The Comintern, under an agent codenamed Borodin, were involved in the 1925-7 uprisings, though they were very much a Chinese response to specifically Chinese situations. But we can see why Xie looks quite comfortable the in his Republican uniform and pointed cap. Xie served in the Austrian Brigade as a machine gunner until he was shot in the leg.  It's possible that he may have known Hanns Eisler's elder brother, an Austrian who had been a Comintern agent in China in the 1920's.

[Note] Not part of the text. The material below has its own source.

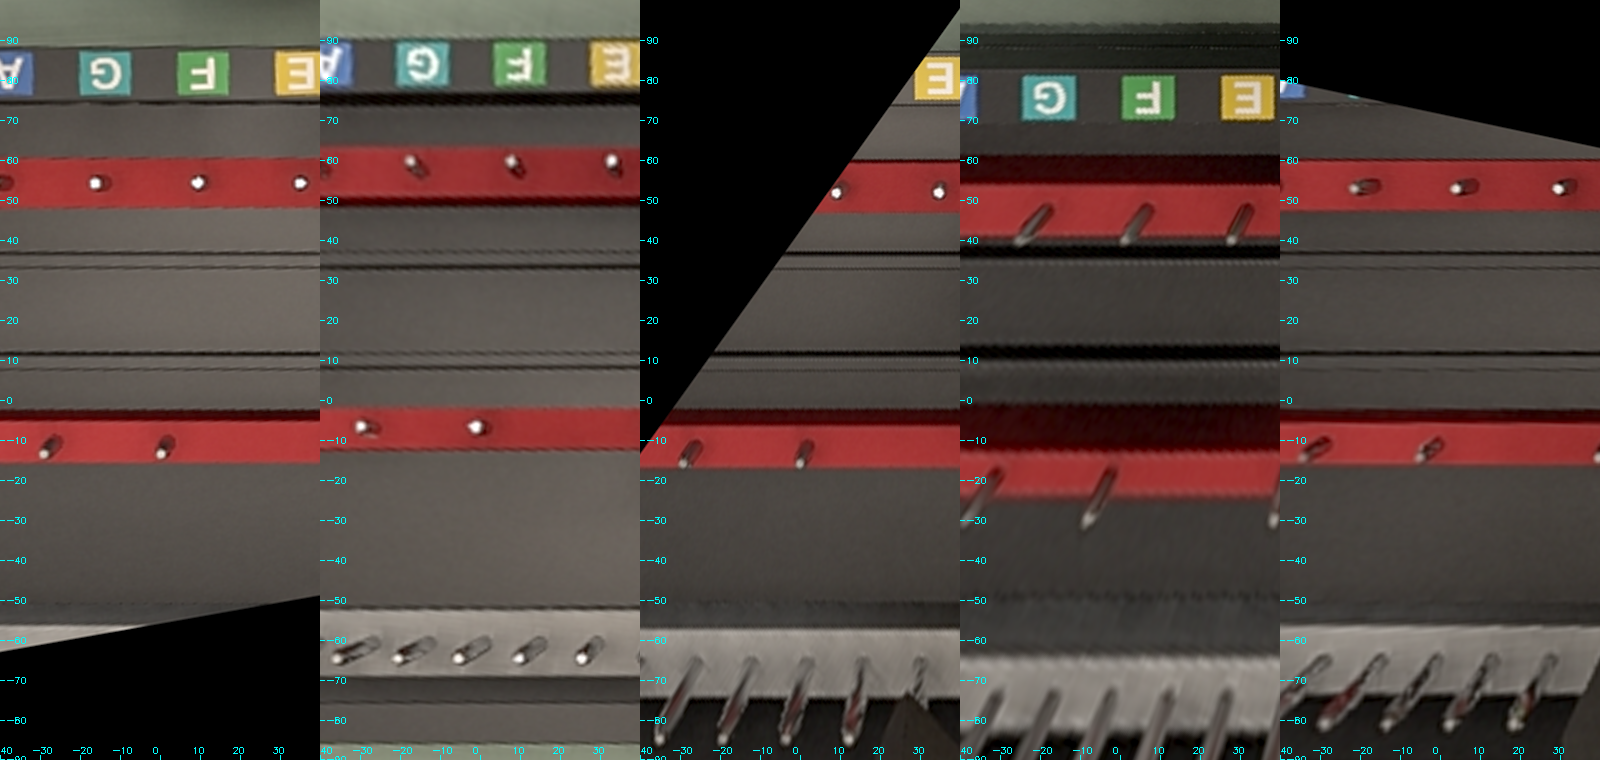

After Franco defeated the Republicans, Xie was imprisoned in a notorious camp in France, before returning to China where he served in the elite Chinese Air Force before falling victim to Mao's purges.  Irony, indeed.

A similar fate lay in store for Bi Dao wen (Tio Oen Bik), a Chinese doctor from Java,who was involved with the "Spanish doctors",a group of medical personnel who came from places like Hungary, Germany, Poland and Austria, who, being socialist and often Jewish, couldn't return home after Hitler. . Bi eventually went back to Java where he seems to have been killed in Suharto's massacres of Chinese people in Indonesia.  Read more here on recent research.  There's another study of the Chinese in the International Brigades from 2004 which I haven't read.

Nearly 20 years ago, I found a file in the British military archives about these men and women, who became stateless since they couldn't very well return home after Spain since they were socialists and often Jewish, too.  One of my uncle's friends  (Dr Gerald Abraham) was still around at that time, in his 90's, so I asked him about them.  He knew them personally !  He was the only son of wealthy Jewish family long resident in Hong Kong, but on graduation from HK university, didn't go into practice like the rest of the class. Instead, he volunteered to serve in China with the Quaker medical unit.  (Friends Ambulance) Given the difficult conditions at the front in China from 1938, that was a  baptism of fire for a young man who'd only until then known comfort. But all the more honour to him.  Thanks to him I traced the Friends Ambulance Unit in China, who were very unfairly treated and hounded out of China for not being neutral ! But neutrality is the Quaker way, and non violence. In China, the "Spanish" doctors were dispersed, going where needed. Some joined the Communist underground, others the Chinese Nationalist Army, against the Japanese. At least two ended up in Hong Kong after the war. My uncle's friends, doctors who'd started out in Roumania.  Small world.

And, as ever, Ernst Busch tells us like it was. Below, a clip from a live performance when he marks the date "July 1936" and sings Mamita Mia, merging into the anthem Thälmann,Kolonne, aka Spaniens Himmel, (composer Paul Dessau) with its refrain

Die Heimat ist weit, doch wir sind bereit.
Wir kämpfen und siegen für dich: Freiheit! 
(Our homeland is far away, but we are ready to serve :  we fight and will win for you, Freedom !)


1 comment:

David said...

All this is new to me! We hear a lot of the European side, but Chinese communist? One thinks of Barber's song The Compass and the Map. This is all food for thought and a spur to finding out more. Thank you so much for this information!